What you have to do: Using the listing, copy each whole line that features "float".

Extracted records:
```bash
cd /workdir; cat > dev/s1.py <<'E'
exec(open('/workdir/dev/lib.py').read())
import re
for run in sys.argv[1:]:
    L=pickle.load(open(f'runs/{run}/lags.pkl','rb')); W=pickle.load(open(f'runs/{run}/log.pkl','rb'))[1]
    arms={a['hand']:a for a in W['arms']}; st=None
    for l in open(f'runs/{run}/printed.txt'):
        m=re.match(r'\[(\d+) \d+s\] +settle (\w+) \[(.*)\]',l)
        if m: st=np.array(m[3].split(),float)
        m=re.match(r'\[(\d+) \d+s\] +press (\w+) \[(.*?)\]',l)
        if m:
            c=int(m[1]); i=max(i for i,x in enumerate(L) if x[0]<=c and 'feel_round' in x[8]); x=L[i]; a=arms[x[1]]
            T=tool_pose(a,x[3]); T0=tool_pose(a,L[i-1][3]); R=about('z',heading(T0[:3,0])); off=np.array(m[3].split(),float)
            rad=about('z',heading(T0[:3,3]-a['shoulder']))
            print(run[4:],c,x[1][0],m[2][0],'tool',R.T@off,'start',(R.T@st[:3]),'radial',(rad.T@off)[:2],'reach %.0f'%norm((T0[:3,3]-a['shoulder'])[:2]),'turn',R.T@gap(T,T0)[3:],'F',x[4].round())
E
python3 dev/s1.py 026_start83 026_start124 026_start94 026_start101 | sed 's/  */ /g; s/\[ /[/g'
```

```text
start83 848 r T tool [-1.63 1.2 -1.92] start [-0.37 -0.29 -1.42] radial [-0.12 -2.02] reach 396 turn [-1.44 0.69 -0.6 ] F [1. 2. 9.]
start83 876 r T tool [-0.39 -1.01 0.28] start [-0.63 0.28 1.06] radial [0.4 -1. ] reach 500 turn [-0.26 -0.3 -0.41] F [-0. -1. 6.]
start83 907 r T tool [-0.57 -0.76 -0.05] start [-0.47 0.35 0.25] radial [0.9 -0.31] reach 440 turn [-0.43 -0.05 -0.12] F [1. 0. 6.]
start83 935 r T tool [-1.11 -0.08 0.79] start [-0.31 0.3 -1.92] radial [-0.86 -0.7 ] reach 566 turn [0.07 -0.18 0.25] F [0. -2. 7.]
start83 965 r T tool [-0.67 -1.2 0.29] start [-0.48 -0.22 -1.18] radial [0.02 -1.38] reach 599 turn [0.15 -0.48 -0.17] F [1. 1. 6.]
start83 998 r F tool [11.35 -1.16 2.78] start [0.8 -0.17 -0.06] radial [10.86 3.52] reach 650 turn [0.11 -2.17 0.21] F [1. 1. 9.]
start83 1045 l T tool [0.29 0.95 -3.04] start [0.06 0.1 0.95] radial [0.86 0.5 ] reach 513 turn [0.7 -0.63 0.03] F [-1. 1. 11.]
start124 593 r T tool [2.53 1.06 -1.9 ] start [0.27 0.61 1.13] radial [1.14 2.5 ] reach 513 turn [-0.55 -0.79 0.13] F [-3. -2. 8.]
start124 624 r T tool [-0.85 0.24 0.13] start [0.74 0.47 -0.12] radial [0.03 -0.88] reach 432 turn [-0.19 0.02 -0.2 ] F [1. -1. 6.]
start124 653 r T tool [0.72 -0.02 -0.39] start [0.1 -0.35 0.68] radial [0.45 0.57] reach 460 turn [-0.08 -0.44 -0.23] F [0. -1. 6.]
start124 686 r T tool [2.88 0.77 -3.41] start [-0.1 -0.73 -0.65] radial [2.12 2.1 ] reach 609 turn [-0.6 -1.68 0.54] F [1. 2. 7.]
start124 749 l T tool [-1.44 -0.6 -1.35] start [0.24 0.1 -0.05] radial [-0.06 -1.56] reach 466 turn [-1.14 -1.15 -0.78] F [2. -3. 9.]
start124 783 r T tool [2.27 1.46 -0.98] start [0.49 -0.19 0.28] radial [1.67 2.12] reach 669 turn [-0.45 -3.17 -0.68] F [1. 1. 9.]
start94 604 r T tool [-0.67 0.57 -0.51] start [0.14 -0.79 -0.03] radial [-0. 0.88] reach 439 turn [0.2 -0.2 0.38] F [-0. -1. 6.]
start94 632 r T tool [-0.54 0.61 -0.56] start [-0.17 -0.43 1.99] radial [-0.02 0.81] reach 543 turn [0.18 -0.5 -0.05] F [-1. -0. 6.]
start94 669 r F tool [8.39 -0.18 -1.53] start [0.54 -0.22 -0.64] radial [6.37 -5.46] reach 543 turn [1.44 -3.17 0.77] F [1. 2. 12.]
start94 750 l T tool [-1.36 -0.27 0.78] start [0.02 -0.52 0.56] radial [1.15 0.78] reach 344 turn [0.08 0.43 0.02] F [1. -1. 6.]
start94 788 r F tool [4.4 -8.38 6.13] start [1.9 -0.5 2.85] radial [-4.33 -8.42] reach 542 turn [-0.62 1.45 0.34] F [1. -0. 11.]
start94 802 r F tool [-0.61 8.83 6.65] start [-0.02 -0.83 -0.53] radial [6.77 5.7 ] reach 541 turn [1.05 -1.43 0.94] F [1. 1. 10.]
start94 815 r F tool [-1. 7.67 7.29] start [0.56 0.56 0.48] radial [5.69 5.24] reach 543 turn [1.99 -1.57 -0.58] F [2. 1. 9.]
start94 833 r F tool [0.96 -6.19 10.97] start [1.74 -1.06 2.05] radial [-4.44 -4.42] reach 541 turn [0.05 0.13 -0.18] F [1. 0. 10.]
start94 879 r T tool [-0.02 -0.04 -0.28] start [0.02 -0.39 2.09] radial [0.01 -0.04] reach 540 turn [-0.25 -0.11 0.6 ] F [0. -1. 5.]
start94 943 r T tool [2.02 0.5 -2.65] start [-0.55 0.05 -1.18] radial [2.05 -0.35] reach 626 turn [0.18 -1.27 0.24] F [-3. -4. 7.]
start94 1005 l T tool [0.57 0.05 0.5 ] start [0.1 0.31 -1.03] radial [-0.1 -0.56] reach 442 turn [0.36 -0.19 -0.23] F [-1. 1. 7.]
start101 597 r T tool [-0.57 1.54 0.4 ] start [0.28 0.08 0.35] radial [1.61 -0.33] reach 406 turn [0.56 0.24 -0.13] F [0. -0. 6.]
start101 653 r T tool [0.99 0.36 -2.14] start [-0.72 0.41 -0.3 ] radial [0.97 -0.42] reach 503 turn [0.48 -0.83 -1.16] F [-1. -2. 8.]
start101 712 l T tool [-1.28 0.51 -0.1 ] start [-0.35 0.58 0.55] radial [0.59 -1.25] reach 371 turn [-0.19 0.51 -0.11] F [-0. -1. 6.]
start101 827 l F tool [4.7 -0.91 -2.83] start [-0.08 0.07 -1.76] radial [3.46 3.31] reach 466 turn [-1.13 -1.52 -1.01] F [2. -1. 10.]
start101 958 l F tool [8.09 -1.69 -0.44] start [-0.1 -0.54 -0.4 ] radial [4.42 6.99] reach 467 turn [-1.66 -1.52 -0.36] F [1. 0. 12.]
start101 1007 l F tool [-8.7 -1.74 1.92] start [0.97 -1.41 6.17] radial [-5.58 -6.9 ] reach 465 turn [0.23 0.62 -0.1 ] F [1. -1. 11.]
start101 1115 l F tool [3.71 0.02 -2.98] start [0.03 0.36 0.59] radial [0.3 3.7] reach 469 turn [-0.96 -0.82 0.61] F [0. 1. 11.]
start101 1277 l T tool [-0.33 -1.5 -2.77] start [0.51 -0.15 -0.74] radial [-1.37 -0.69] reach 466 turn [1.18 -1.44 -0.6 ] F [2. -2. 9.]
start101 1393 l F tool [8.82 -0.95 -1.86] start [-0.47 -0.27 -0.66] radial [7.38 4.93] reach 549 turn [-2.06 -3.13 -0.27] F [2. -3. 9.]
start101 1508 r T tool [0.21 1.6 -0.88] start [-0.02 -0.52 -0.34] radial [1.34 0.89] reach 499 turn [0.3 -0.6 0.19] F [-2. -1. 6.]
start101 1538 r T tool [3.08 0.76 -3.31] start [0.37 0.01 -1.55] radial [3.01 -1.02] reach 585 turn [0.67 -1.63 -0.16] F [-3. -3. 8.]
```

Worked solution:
        if m: st=np.array(m[3].split(),float)
            T=tool_pose(a,x[3]); T0=tool_pose(a,L[i-1][3]); R=about('z',heading(T0[:3,0])); off=np.array(m[3].split(),float)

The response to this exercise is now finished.